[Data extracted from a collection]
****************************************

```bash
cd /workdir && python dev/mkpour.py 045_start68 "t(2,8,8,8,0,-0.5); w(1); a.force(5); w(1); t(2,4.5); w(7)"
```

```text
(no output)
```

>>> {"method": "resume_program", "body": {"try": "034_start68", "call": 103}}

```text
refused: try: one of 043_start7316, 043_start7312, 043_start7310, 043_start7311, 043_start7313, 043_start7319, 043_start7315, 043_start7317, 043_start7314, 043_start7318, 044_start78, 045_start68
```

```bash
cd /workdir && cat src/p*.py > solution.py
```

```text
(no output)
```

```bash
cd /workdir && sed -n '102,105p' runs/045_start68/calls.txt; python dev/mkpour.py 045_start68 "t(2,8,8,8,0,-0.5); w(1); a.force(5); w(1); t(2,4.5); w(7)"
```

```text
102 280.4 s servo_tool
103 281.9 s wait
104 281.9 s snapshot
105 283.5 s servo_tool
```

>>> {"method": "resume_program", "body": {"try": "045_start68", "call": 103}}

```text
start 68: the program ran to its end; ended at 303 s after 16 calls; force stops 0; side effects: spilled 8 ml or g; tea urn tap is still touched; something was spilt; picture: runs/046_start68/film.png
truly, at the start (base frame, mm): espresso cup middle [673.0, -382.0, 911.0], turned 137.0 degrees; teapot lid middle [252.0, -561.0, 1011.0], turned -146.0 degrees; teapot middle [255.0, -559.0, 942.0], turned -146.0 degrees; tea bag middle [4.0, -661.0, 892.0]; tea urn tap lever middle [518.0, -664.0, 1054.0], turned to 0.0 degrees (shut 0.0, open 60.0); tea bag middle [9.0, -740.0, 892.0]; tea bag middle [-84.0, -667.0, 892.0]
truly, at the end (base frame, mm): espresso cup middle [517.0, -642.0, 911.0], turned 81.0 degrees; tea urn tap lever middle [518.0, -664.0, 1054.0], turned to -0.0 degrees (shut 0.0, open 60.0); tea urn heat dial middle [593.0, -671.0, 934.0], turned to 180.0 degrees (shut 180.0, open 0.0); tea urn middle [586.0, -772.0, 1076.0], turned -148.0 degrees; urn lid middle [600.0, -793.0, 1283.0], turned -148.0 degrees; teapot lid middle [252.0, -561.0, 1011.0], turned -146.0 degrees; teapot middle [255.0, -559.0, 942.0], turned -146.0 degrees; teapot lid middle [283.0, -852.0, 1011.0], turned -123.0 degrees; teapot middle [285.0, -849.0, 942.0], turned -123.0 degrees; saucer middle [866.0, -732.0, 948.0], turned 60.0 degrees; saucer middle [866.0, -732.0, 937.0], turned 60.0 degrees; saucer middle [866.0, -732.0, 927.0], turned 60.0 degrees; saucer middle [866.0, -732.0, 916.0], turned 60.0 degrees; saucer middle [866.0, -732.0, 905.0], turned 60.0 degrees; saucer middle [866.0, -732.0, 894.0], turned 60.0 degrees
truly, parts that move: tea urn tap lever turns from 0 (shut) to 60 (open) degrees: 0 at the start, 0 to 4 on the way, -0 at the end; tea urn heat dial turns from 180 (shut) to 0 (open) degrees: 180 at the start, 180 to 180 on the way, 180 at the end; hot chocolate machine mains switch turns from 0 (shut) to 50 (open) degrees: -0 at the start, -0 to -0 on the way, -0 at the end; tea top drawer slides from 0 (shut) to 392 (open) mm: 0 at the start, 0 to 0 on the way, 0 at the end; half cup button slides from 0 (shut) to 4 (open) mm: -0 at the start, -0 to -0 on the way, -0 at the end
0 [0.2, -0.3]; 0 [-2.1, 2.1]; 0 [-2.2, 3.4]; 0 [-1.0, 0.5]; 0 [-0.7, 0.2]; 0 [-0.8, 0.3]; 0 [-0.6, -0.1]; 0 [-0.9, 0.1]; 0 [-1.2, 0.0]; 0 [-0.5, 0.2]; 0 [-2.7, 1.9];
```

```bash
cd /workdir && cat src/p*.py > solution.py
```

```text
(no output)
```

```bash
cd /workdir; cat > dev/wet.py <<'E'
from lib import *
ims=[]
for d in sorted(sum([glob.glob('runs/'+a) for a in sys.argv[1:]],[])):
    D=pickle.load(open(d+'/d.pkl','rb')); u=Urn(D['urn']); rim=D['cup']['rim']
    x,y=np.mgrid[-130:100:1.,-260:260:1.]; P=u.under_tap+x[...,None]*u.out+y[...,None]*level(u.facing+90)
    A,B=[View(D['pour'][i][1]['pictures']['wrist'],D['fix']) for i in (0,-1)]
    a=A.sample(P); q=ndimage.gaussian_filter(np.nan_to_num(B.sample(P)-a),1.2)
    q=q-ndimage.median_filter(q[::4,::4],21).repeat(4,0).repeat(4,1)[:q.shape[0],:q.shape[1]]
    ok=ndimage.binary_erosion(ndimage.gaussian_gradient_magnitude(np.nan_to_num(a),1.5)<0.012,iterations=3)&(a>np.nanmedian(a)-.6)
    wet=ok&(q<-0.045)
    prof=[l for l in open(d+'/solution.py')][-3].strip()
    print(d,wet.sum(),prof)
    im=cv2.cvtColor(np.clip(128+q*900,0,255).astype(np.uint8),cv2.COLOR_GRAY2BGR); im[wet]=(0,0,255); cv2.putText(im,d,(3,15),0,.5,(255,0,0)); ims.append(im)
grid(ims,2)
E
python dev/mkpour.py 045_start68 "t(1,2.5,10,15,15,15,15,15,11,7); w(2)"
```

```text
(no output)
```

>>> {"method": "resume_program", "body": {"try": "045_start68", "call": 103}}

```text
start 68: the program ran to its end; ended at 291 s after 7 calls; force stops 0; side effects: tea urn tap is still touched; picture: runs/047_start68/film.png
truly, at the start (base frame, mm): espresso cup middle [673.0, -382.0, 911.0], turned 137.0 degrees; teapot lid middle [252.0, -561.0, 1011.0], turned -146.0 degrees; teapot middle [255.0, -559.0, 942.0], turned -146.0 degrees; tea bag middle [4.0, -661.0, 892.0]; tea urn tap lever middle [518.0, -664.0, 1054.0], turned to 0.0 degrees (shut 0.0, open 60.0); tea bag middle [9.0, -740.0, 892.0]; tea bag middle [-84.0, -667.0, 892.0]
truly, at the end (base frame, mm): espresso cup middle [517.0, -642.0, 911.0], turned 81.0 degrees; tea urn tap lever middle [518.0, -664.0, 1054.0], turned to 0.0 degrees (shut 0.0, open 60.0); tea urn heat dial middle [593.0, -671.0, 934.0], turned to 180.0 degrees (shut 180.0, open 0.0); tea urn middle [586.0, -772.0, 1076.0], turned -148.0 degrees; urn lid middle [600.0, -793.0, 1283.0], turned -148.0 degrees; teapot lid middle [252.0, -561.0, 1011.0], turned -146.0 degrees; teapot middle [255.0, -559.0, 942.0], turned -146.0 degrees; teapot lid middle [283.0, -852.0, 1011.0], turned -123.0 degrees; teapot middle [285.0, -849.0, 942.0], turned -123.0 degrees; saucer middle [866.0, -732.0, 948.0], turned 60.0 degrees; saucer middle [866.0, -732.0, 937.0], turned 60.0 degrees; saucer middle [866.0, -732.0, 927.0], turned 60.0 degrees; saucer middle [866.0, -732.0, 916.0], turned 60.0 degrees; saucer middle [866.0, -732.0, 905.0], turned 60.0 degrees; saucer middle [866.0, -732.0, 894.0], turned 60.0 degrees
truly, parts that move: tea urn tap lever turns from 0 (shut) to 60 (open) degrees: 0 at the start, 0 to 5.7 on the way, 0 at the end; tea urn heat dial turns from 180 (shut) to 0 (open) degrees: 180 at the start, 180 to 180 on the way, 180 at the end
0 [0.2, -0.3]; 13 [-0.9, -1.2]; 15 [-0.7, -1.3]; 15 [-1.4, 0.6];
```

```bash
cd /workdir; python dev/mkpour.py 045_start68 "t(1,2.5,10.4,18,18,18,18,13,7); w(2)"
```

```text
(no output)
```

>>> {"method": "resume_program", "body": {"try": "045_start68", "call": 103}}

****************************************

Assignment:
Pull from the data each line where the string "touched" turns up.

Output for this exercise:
start 68: the program ran to its end; ended at 303 s after 16 calls; force stops 0; side effects: spilled 8 ml or g; tea urn tap is still touched; something was spilt; picture: runs/046_start68/film.png
start 68: the program ran to its end; ended at 291 s after 7 calls; force stops 0; side effects: tea urn tap is still touched; picture: runs/047_start68/film.png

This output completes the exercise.